Infisical connects to the database, runs the creation_statement, and returns a new username and password with an expiry. When the lease expires or is deleted, the revocation_statement runs, and the user is gone. You can see this on the database side: a row appears in pg_roles for each lease and is removed upon expiry.
The credentials applications actually use are generated per lease and revoked automatically. A leaked one is worthless within hours, and there's no long-lived password in storage for an attacker to find.
Secret rotation
Some systems can't work with short-lived users and require a single standing login. For those, the fallback is rotation: the credential stays, but its password gets replaced on a schedule, so a stolen one stops working at the next rotation. Rotation is included in the Pro tier.

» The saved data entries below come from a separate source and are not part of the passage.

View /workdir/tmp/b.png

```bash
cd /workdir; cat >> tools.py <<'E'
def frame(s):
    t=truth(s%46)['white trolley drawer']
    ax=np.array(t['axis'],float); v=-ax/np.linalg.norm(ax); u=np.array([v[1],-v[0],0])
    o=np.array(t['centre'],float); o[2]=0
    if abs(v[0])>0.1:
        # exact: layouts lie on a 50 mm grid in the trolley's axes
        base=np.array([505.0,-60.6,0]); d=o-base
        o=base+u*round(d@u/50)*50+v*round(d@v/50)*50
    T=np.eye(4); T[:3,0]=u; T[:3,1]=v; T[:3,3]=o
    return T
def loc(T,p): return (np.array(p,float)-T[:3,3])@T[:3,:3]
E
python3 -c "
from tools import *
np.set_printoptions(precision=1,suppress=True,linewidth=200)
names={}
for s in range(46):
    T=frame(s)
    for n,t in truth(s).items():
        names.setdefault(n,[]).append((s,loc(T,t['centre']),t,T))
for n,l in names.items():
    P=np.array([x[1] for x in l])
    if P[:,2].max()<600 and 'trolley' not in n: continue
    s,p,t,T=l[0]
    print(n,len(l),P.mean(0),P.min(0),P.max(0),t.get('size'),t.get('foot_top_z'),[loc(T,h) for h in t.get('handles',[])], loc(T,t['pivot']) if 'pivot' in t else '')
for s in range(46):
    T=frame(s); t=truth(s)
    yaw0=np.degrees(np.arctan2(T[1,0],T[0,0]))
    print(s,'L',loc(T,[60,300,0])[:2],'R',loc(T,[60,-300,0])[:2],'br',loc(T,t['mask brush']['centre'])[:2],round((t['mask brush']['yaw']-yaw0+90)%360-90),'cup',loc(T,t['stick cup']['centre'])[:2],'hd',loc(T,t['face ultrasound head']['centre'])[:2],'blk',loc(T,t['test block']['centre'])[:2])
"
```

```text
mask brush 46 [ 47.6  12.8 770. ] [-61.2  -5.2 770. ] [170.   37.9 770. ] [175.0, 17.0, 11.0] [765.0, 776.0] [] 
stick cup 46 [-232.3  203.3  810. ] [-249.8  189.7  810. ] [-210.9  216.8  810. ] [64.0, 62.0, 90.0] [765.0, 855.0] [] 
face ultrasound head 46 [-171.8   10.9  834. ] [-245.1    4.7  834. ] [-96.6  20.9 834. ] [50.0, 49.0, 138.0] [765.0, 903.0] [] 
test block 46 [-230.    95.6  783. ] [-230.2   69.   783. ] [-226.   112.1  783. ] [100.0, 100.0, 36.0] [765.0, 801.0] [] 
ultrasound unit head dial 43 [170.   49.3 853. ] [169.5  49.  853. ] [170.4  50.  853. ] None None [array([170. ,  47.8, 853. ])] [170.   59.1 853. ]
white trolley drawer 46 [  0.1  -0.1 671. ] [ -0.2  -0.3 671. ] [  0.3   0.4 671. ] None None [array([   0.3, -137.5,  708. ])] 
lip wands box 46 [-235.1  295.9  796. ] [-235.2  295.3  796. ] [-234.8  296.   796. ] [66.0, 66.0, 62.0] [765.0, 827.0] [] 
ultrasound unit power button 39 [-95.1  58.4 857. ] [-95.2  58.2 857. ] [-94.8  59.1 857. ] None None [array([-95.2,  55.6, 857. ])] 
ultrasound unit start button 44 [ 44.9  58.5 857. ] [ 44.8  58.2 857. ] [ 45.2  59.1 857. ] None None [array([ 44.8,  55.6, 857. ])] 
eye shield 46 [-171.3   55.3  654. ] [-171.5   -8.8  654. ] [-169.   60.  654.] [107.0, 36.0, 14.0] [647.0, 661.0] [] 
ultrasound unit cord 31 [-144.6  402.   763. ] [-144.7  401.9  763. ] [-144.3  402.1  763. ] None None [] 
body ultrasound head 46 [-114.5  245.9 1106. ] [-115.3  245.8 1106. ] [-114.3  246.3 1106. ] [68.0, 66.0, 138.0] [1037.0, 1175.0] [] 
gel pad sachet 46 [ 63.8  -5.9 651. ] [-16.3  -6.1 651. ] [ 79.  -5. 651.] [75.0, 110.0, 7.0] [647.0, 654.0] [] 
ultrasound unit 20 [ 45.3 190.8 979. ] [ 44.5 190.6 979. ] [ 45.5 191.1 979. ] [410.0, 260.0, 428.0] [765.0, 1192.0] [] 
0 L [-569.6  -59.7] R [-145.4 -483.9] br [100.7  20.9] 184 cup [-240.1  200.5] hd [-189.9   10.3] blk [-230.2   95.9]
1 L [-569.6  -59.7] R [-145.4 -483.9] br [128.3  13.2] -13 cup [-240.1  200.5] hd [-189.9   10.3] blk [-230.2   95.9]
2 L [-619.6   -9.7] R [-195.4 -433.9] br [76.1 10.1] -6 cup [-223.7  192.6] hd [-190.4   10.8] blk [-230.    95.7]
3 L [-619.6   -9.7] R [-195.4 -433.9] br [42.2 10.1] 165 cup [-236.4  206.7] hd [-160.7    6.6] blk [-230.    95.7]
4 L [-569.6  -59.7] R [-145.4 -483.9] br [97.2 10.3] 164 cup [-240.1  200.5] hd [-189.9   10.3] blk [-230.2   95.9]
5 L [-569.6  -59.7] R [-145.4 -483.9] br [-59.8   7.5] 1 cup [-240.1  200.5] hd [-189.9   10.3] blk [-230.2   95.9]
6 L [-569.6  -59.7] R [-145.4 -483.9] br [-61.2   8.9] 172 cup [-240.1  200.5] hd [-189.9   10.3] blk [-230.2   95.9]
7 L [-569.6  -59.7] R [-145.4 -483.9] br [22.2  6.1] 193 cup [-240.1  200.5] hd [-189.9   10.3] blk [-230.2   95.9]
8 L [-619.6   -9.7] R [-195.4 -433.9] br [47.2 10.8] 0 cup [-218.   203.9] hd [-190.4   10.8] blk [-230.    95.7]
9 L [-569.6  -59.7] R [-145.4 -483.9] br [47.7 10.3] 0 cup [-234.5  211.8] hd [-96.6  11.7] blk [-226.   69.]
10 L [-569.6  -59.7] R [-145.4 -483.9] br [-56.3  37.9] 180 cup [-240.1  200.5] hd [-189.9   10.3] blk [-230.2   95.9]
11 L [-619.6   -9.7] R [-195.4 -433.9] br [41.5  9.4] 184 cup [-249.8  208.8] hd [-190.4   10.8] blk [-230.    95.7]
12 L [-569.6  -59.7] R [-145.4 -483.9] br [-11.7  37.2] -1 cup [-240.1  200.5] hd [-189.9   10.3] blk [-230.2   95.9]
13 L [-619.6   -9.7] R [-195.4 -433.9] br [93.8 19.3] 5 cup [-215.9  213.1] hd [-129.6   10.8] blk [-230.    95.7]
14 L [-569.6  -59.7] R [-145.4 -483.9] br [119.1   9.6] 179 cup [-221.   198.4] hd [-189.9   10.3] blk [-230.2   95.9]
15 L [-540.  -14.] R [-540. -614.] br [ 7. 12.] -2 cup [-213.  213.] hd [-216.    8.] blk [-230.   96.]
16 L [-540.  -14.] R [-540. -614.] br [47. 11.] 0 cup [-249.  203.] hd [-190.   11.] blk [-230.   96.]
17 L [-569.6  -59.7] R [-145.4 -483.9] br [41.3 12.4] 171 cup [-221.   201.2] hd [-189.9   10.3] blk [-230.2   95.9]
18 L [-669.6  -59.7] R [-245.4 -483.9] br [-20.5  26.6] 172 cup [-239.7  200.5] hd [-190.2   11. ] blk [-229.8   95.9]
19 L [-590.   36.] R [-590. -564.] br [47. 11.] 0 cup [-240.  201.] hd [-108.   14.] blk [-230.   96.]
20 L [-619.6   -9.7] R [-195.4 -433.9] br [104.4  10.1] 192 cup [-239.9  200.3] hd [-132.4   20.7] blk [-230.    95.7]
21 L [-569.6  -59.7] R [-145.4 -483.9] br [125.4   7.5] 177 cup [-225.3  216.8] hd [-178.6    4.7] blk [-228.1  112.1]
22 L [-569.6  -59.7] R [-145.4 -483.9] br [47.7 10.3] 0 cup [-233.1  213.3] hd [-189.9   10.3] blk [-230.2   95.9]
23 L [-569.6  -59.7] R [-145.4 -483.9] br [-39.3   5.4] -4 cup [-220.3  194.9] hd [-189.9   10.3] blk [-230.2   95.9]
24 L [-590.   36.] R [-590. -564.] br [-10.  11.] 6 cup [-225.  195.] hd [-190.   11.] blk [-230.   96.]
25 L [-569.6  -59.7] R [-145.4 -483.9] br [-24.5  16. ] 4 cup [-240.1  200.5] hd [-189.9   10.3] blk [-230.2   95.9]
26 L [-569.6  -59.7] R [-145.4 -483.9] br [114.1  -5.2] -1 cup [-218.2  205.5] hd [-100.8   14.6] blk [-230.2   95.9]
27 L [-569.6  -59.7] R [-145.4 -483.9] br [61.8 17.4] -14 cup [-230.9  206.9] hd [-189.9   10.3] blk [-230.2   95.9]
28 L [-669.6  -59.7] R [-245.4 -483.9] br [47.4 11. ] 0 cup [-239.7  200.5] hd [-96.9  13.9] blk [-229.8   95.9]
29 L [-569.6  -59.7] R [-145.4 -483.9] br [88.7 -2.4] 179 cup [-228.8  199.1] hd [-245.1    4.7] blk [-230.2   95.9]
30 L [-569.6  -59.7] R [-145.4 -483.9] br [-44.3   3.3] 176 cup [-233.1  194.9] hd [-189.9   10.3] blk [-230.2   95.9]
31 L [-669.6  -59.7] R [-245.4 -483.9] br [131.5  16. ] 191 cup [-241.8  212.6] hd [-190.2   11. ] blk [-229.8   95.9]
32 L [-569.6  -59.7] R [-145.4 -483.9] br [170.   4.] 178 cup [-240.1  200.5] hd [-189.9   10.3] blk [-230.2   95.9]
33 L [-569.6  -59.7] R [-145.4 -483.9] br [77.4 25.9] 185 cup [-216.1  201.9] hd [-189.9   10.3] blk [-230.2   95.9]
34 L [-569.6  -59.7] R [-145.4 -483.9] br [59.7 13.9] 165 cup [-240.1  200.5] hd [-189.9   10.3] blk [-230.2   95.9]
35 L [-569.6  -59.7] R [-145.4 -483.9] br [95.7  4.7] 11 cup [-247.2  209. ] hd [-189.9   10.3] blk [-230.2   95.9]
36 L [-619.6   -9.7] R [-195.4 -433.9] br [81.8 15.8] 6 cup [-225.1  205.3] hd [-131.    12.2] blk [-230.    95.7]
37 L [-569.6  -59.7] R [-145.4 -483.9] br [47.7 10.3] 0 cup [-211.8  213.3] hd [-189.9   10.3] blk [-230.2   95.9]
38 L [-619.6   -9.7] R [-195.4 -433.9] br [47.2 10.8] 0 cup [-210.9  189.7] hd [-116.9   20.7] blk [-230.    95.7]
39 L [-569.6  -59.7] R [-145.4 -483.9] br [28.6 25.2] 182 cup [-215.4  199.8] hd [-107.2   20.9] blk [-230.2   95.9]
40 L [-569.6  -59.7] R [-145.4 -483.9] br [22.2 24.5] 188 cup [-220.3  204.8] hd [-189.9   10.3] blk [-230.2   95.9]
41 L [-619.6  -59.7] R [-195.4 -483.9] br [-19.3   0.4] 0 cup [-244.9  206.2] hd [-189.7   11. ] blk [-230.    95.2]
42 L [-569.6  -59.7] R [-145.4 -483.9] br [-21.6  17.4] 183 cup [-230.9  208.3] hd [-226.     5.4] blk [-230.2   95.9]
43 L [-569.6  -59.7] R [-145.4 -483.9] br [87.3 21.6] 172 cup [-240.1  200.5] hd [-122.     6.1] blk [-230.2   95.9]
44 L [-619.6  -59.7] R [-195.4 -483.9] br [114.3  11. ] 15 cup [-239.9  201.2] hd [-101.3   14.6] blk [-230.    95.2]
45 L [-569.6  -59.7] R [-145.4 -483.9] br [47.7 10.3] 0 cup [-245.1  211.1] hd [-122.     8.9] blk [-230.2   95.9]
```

Infisical does this with two database users instead of one. At any moment, one of them is the live login. When it's time to rotate, Infisical sets a new password on the idle user and switches the live secrets over to it. Nothing breaks during the swap because the previous login remains valid while consumers migrate.
Two things have to exist before the apply:
- The two database users. Create them with throwaway passwords, and Infisical replaces those the moment rotation starts.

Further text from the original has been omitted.